080130selfportrait_026a.jpg By Michael Keller in Photography
Published: Tuesday, 06 May 08 - 12:45 PM (GMT -05:00)
Last Updated: Tuesday, 06 May 08 - 12:57 PM (GMT -05:00)

Salzburg, Austria

It's been awhile since I actually put together a set of photos for an exhibit, and I had forgotten how much work is involved. As usual, you think if you plan it out right, you can get everything done on schedule. As usual, you're wrong.

First, selecting images is a real pain. You get a bunch of pictures you like, and realize they don't go together. Maybe you've been working on a project and you're exhibiting your project, but I photograph anything I find interesting, which makes for a great deal of randomness. That can be OK, but in this case I'm exhibiting with another person, so I have a responsibility to fit in, sorta. Often you don't even know what the images look like until they're printed (you can't decide on a computer screen), and then you have to select sizes and, in the case of digital inkjet printing, papers.
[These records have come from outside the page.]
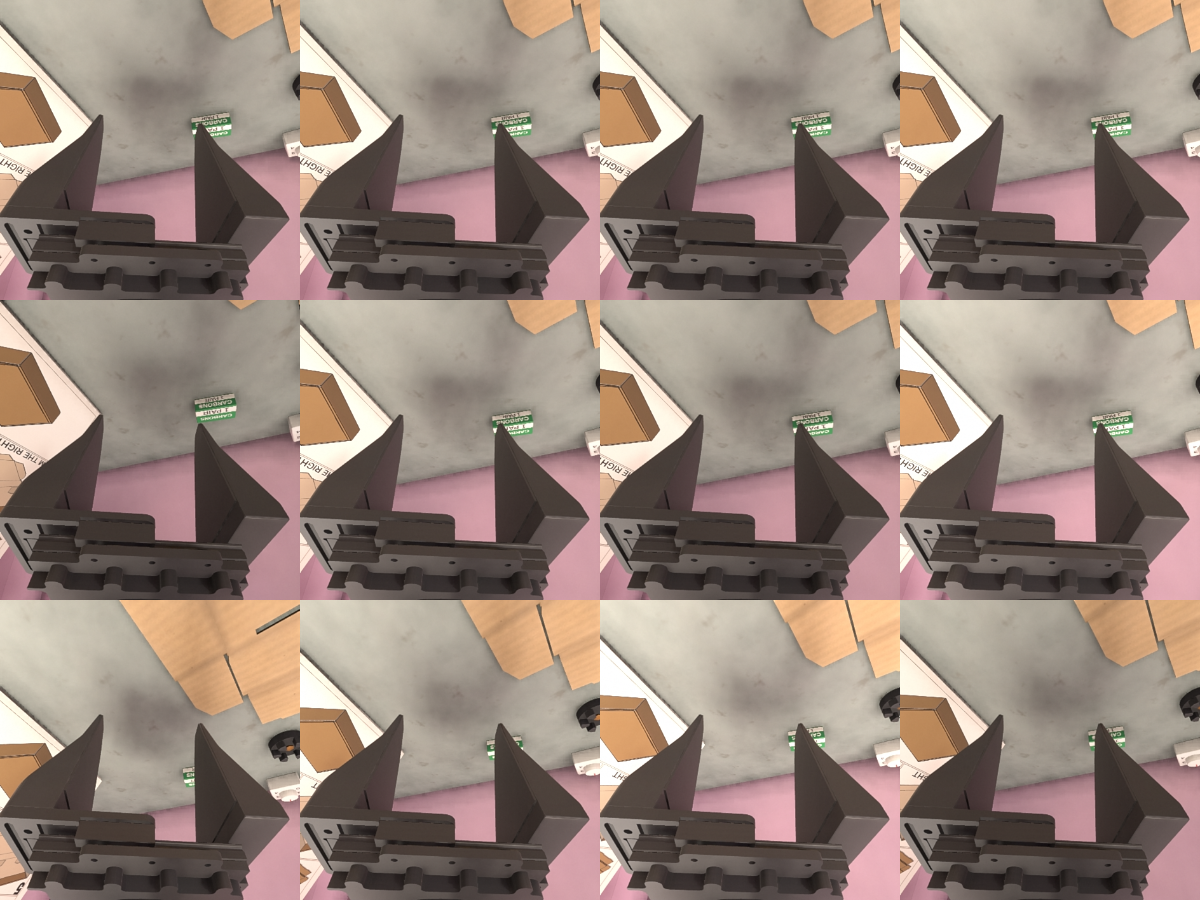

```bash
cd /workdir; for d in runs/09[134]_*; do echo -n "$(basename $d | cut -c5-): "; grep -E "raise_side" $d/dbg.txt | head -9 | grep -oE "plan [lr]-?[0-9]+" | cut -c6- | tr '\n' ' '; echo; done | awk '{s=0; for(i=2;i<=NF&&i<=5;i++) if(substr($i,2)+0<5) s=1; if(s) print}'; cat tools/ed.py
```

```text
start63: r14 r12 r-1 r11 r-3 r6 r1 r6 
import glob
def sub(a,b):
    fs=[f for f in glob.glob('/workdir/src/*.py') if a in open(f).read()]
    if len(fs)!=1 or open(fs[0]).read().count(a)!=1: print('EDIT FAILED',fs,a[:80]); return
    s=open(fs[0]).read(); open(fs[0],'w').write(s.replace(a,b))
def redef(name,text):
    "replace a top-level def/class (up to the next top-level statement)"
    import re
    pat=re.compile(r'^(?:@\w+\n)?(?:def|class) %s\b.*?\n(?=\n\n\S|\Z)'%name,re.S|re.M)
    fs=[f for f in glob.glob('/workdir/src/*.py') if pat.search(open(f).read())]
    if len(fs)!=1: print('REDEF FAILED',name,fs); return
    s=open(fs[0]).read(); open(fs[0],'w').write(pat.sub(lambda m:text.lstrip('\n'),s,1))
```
So you spend a few days deciding, then you have to make final prints if you don't already have those. In the meantime, you have to order frames and glass (based on the image sizes you decided on before you actually printed the pictures), and then you cut mats. You think "I can assemble all the frames tonight," but of course Murphy points out a flaw in one of your prints requiring reprinting.

If you frame yourself, you're surprised at how hard it is to get supplies for an actual exhibit. Even the art supply store in town is geared to selling a packet of wire and screws to hang one piece, not ten. Brown paper for the back? K-Mart, not the art store.

In the end it comes together, just like that college term paper, sometime in the wee hours of the day of your deadline. It's almost a relief to turn the work over to someone else to hang.